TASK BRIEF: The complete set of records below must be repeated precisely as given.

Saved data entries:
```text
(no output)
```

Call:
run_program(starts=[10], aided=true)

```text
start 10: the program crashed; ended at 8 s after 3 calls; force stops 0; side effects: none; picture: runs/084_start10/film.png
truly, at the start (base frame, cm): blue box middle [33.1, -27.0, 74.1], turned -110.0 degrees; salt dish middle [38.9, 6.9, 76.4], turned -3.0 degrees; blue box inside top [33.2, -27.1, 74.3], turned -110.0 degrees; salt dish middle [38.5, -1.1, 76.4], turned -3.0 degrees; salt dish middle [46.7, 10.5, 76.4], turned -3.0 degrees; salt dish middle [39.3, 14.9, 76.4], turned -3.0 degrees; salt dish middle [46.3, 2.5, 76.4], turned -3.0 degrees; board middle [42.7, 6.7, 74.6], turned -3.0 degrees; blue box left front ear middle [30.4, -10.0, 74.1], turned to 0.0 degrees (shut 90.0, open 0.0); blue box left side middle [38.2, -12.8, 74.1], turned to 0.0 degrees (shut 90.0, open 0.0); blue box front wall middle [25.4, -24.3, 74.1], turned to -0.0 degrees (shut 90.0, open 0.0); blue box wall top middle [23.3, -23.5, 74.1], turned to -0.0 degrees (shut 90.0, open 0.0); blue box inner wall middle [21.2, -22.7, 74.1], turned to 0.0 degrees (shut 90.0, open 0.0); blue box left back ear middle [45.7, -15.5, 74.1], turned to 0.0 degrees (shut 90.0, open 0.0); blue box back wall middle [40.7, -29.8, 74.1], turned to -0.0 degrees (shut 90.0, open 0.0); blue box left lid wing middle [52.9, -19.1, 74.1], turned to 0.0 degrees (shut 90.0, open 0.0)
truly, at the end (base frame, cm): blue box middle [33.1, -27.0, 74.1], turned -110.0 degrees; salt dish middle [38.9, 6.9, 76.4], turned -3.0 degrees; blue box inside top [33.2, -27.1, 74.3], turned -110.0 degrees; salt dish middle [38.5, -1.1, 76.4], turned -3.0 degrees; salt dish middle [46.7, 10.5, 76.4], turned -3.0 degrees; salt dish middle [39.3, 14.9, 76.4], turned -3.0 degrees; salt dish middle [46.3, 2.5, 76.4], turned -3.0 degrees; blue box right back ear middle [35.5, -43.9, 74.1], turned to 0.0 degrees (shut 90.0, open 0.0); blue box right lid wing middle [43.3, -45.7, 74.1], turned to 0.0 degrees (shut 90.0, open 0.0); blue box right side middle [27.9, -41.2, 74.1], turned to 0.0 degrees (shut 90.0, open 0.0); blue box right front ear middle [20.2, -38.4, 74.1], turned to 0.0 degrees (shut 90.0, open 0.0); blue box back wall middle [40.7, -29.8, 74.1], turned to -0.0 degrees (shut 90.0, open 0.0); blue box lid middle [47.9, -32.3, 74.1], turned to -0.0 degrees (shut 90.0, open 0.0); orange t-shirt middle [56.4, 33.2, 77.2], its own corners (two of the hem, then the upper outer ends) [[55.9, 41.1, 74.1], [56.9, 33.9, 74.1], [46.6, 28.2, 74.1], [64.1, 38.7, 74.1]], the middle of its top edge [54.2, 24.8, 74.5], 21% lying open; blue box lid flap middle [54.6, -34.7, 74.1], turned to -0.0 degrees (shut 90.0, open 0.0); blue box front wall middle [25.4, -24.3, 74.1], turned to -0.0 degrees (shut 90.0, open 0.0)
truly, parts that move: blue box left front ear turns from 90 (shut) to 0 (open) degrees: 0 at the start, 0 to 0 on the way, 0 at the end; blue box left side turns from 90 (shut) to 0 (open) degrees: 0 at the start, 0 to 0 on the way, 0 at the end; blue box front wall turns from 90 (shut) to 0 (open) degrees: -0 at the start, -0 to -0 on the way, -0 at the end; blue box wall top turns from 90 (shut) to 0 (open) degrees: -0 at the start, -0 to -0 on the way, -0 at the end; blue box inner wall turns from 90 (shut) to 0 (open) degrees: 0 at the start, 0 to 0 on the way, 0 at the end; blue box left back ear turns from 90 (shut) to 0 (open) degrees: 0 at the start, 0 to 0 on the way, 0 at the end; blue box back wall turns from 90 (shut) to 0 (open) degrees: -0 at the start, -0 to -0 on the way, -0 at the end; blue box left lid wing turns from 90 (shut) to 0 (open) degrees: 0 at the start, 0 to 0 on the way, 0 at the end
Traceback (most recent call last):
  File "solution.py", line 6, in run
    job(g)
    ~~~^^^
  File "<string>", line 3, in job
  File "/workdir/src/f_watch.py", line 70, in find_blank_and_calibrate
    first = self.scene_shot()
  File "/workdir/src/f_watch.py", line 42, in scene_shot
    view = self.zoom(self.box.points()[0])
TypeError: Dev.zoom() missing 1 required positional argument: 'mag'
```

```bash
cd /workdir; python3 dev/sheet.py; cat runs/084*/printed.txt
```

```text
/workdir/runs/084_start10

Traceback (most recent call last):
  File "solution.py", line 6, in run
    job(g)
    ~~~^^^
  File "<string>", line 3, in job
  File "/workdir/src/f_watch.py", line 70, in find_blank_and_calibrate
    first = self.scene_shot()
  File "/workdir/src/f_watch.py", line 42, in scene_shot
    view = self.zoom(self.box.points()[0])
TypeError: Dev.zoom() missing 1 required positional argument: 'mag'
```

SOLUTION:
```text
(no output)
```

Call:
run_program(starts=[10], aided=true)

```text
start 10: the program crashed; ended at 8 s after 3 calls; force stops 0; side effects: none; picture: runs/084_start10/film.png
truly, at the start (base frame, cm): blue box middle [33.1, -27.0, 74.1], turned -110.0 degrees; salt dish middle [38.9, 6.9, 76.4], turned -3.0 degrees; blue box inside top [33.2, -27.1, 74.3], turned -110.0 degrees; salt dish middle [38.5, -1.1, 76.4], turned -3.0 degrees; salt dish middle [46.7, 10.5, 76.4], turned -3.0 degrees; salt dish middle [39.3, 14.9, 76.4], turned -3.0 degrees; salt dish middle [46.3, 2.5, 76.4], turned -3.0 degrees; board middle [42.7, 6.7, 74.6], turned -3.0 degrees; blue box left front ear middle [30.4, -10.0, 74.1], turned to 0.0 degrees (shut 90.0, open 0.0); blue box left side middle [38.2, -12.8, 74.1], turned to 0.0 degrees (shut 90.0, open 0.0); blue box front wall middle [25.4, -24.3, 74.1], turned to -0.0 degrees (shut 90.0, open 0.0); blue box wall top middle [23.3, -23.5, 74.1], turned to -0.0 degrees (shut 90.0, open 0.0); blue box inner wall middle [21.2, -22.7, 74.1], turned to 0.0 degrees (shut 90.0, open 0.0); blue box left back ear middle [45.7, -15.5, 74.1], turned to 0.0 degrees (shut 90.0, open 0.0); blue box back wall middle [40.7, -29.8, 74.1], turned to -0.0 degrees (shut 90.0, open 0.0); blue box left lid wing middle [52.9, -19.1, 74.1], turned to 0.0 degrees (shut 90.0, open 0.0)
truly, at the end (base frame, cm): blue box middle [33.1, -27.0, 74.1], turned -110.0 degrees; salt dish middle [38.9, 6.9, 76.4], turned -3.0 degrees; blue box inside top [33.2, -27.1, 74.3], turned -110.0 degrees; salt dish middle [38.5, -1.1, 76.4], turned -3.0 degrees; salt dish middle [46.7, 10.5, 76.4], turned -3.0 degrees; salt dish middle [39.3, 14.9, 76.4], turned -3.0 degrees; salt dish middle [46.3, 2.5, 76.4], turned -3.0 degrees; blue box right back ear middle [35.5, -43.9, 74.1], turned to 0.0 degrees (shut 90.0, open 0.0); blue box right lid wing middle [43.3, -45.7, 74.1], turned to 0.0 degrees (shut 90.0, open 0.0); blue box right side middle [27.9, -41.2, 74.1], turned to 0.0 degrees (shut 90.0, open 0.0); blue box right front ear middle [20.2, -38.4, 74.1], turned to 0.0 degrees (shut 90.0, open 0.0); blue box back wall middle [40.7, -29.8, 74.1], turned to -0.0 degrees (shut 90.0, open 0.0); blue box lid middle [47.9, -32.3, 74.1], turned to -0.0 degrees (shut 90.0, open 0.0); orange t-shirt middle [56.4, 33.2, 77.2], its own corners (two of the hem, then the upper outer ends) [[55.9, 41.1, 74.1], [56.9, 33.9, 74.1], [46.6, 28.2, 74.1], [64.1, 38.7, 74.1]], the middle of its top edge [54.2, 24.8, 74.5], 21% lying open; blue box lid flap middle [54.6, -34.7, 74.1], turned to -0.0 degrees (shut 90.0, open 0.0); blue box front wall middle [25.4, -24.3, 74.1], turned to -0.0 degrees (shut 90.0, open 0.0)
truly, parts that move: blue box left front ear turns from 90 (shut) to 0 (open) degrees: 0 at the start, 0 to 0 on the way, 0 at the end; blue box left side turns from 90 (shut) to 0 (open) degrees: 0 at the start, 0 to 0 on the way, 0 at the end; blue box front wall turns from 90 (shut) to 0 (open) degrees: -0 at the start, -0 to -0 on the way, -0 at the end; blue box wall top turns from 90 (shut) to 0 (open) degrees: -0 at the start, -0 to -0 on the way, -0 at the end; blue box inner wall turns from 90 (shut) to 0 (open) degrees: 0 at the start, 0 to 0 on the way, 0 at the end; blue box left back ear turns from 90 (shut) to 0 (open) degrees: 0 at the start, 0 to 0 on the way, 0 at the end; blue box back wall turns from 90 (shut) to 0 (open) degrees: -0 at the start, -0 to -0 on the way, -0 at the end; blue box left lid wing turns from 90 (shut) to 0 (open) degrees: 0 at the start, 0 to 0 on the way, 0 at the end
Traceback (most recent call last):
  File "solution.py", line 6, in run
    job(g)
    ~~~^^^
  File "<string>", line 3, in job
  File "/workdir/src/f_watch.py", line 70, in find_blank_and_calibrate
    first = self.scene_shot()
  File "/workdir/src/f_watch.py", line 42, in scene_shot
    view = self.zoom(self.box.points()[0])
TypeError: Dev.zoom() missing 1 required positional argument: 'mag'
```

```bash
cd /workdir; python3 dev/sheet.py; cat runs/084*/printed.txt
```

```text
/workdir/runs/084_start10

Traceback (most recent call last):
  File "solution.py", line 6, in run
    job(g)
    ~~~^^^
  File "<string>", line 3, in job
  File "/workdir/src/f_watch.py", line 70, in find_blank_and_calibrate
    first = self.scene_shot()
  File "/workdir/src/f_watch.py", line 42, in scene_shot
    view = self.zoom(self.box.points()[0])
TypeError: Dev.zoom() missing 1 required positional argument: 'mag'
```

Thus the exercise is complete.